On March 17, 2017, the first supervisory detention measure was implemented by the Hangzhou Shangcheng District Supervisory Committee. The person involved, Yu, was not a member of the Chinese Communist Party and was suspected of corruption. On October 18, 2017, CCP General Secretary Xi Jinping proposed in his report at the party's 19th National Congress that "a national supervision law should be formulated to grant the supervision committee responsibilities, powers and investigative methods in accordance with the law, and to replace the 'two regulations' measures with detention."

On April 1, 2018, the official website of the Central Commission for Discipline Inspection and the National Supervisory Commission announced that Wang Xiaoguang, former member of the Standing Committee of the Guizhou Provincial Party Committee and vice governor, was suspected of serious violations of discipline and law and was under disciplinary review and supervisory investigation. This means that Wang Xiaoguang became the first provincial and ministerial official to be subject to supervisory detention measures since the establishment of the Supervisory Commission.

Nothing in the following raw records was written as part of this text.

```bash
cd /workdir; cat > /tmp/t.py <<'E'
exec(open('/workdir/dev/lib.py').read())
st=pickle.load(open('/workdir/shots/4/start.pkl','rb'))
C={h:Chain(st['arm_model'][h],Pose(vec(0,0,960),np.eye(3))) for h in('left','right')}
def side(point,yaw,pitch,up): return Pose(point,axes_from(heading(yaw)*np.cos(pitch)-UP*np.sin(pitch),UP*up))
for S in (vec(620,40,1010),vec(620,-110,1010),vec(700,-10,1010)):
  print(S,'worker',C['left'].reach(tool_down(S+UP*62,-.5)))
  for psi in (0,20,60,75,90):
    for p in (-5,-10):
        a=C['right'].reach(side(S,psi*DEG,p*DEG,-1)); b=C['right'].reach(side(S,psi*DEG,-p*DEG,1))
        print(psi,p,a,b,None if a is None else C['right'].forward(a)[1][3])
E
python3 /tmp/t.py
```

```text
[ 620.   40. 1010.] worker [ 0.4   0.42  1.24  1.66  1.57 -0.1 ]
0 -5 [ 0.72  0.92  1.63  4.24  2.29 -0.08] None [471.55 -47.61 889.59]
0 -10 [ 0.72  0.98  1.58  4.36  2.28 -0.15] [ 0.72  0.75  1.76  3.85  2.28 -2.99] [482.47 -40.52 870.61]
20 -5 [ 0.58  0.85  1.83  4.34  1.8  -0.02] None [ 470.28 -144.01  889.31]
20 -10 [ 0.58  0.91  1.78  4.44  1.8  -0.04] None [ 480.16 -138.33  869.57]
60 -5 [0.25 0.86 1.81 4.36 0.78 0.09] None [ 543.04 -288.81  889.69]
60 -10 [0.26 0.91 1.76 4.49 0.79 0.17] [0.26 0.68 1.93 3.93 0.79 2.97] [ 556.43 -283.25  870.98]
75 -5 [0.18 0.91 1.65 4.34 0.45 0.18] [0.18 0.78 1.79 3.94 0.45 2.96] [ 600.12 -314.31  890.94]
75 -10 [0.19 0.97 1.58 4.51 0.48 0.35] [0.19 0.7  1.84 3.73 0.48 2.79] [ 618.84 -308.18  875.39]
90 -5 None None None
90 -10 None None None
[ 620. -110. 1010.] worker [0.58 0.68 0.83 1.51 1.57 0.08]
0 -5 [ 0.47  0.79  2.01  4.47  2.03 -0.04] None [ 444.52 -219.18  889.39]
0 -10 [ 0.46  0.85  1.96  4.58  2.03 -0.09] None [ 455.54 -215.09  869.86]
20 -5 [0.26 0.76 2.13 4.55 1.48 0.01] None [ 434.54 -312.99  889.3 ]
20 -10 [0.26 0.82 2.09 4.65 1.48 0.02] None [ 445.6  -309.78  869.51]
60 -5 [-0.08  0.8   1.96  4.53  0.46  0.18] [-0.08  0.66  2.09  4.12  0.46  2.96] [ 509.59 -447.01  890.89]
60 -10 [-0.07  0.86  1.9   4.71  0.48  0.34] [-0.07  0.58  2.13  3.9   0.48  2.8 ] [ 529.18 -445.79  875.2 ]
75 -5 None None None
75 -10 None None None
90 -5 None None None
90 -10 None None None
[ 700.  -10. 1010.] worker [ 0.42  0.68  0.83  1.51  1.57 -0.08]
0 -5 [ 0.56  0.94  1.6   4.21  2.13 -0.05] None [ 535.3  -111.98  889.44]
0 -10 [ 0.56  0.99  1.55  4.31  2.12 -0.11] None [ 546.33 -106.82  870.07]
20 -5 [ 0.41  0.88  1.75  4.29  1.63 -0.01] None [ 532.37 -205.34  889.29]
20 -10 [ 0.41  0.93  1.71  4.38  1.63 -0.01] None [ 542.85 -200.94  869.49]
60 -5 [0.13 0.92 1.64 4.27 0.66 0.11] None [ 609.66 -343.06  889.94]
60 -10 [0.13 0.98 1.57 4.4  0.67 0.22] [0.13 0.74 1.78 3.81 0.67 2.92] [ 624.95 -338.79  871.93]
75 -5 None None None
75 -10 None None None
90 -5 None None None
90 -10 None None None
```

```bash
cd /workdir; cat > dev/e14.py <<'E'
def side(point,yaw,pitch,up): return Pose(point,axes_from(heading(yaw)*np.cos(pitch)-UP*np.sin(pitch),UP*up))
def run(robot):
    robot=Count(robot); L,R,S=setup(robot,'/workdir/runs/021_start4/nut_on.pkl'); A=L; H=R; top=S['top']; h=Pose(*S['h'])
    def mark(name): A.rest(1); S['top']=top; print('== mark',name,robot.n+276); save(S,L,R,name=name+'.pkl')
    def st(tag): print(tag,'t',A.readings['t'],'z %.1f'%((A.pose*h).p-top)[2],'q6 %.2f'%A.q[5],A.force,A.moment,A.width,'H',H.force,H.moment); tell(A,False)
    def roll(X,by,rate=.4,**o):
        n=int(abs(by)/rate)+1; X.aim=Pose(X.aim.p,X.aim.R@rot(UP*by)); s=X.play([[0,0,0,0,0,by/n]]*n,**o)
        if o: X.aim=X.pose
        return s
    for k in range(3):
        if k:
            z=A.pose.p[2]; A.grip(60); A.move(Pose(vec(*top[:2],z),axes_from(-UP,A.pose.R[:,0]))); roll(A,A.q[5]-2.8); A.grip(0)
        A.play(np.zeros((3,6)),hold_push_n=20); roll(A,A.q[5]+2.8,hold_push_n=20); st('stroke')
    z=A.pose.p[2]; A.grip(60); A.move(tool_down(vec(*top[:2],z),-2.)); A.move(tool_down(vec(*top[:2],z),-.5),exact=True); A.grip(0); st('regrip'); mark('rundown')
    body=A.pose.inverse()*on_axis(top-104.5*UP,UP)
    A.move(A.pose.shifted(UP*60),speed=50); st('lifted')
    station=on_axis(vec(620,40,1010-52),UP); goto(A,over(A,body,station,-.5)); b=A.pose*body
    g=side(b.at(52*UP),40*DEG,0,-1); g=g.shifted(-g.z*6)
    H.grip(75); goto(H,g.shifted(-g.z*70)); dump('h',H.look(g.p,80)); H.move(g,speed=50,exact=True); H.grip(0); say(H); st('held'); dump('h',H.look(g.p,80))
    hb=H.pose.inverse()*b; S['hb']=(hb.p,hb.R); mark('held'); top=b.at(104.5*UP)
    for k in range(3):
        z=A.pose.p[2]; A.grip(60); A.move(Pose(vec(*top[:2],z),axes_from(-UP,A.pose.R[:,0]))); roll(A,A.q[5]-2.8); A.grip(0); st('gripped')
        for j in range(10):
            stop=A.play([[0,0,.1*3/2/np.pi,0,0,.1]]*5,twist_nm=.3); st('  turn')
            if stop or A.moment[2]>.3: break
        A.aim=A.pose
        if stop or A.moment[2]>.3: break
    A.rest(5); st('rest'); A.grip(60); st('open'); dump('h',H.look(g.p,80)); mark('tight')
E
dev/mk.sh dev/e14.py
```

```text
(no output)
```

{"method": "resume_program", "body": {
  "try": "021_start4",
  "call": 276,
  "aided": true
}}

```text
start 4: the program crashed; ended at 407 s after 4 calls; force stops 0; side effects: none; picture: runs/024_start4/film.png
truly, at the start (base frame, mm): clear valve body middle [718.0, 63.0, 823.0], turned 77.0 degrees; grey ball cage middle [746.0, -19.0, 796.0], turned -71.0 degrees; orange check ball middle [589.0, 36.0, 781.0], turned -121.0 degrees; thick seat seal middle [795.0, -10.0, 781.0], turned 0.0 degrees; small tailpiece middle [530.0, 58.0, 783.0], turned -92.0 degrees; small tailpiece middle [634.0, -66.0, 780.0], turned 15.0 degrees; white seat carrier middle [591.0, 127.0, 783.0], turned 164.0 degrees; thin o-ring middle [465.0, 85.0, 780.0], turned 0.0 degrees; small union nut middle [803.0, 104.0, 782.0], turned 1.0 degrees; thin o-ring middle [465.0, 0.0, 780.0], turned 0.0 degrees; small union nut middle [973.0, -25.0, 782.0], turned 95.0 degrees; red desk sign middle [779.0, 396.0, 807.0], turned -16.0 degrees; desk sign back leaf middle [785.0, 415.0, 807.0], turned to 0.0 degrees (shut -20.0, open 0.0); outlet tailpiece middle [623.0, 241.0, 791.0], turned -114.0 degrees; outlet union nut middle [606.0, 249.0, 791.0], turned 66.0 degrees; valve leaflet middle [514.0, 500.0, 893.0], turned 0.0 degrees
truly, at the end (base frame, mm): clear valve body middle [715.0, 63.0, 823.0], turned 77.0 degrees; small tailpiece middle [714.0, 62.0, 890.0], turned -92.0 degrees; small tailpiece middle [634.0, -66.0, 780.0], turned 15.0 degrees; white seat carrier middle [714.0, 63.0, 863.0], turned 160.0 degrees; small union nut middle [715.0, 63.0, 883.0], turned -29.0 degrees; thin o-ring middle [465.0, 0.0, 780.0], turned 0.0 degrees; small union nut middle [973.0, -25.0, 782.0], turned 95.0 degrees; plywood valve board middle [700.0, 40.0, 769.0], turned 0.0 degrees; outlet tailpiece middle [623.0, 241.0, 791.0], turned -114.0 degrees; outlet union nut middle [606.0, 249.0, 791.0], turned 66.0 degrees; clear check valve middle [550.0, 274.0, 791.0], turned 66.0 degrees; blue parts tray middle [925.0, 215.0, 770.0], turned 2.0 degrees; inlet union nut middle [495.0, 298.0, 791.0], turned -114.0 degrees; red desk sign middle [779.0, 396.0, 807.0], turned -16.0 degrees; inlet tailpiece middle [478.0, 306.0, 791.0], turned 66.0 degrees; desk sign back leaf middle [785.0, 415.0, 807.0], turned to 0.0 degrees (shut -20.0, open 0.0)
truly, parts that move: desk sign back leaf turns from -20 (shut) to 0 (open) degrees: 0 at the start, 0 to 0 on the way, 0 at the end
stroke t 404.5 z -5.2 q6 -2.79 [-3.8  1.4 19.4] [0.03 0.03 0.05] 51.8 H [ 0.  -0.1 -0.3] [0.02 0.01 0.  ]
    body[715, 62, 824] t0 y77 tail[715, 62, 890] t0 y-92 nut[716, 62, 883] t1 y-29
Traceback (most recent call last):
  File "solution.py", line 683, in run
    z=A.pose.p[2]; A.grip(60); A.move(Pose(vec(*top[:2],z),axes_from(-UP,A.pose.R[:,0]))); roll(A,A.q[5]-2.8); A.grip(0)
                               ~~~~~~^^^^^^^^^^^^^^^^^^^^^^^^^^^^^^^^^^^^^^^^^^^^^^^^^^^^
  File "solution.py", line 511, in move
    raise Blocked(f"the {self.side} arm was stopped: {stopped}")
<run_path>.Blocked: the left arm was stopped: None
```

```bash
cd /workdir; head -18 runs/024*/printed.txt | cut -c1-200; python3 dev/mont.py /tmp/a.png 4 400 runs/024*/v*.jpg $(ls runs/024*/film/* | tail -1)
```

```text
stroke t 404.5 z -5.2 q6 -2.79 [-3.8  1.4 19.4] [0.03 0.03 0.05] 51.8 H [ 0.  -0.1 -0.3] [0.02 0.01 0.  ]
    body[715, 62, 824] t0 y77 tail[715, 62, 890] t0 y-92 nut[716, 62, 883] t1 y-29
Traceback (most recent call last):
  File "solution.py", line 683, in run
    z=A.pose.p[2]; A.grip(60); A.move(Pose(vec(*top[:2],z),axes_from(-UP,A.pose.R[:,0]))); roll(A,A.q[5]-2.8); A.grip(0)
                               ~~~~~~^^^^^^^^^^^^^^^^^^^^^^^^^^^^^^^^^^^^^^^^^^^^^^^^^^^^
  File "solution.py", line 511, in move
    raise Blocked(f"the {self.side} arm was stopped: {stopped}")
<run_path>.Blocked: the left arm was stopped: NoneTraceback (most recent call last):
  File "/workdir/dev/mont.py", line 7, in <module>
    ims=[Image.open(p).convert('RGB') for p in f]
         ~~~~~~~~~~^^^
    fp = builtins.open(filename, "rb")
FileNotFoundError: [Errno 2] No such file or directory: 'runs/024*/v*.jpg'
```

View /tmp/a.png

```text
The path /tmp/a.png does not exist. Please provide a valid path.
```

In 2025, changes to regulations permit authorities to hold people for up to eight months per suspected offense.

== Purpose ==
The role of liuzhi is to replace shuanggui and liangzhi. After the establishment of supervisory committees at all levels, not only did they integrate resources, but they also legalized power, making the "two regulations" that were originally outside the law become liuzhi stipulated in the Supervision Law of the People's Republic of China. The shuanggui within the party discipline and the liangzhi within the law were uniformly replaced by liuzhi within the law. Moreover, the supervisory committee does not need to go to the People's Procuratorate after the evidence is obtained, making the connection of judicial resources more economical.

Liuzhi has increasingly been used as a tactic by indebted municipal governments to extort wealthy individuals in order to raise funds in what is colloquially termed "deep sea fishing."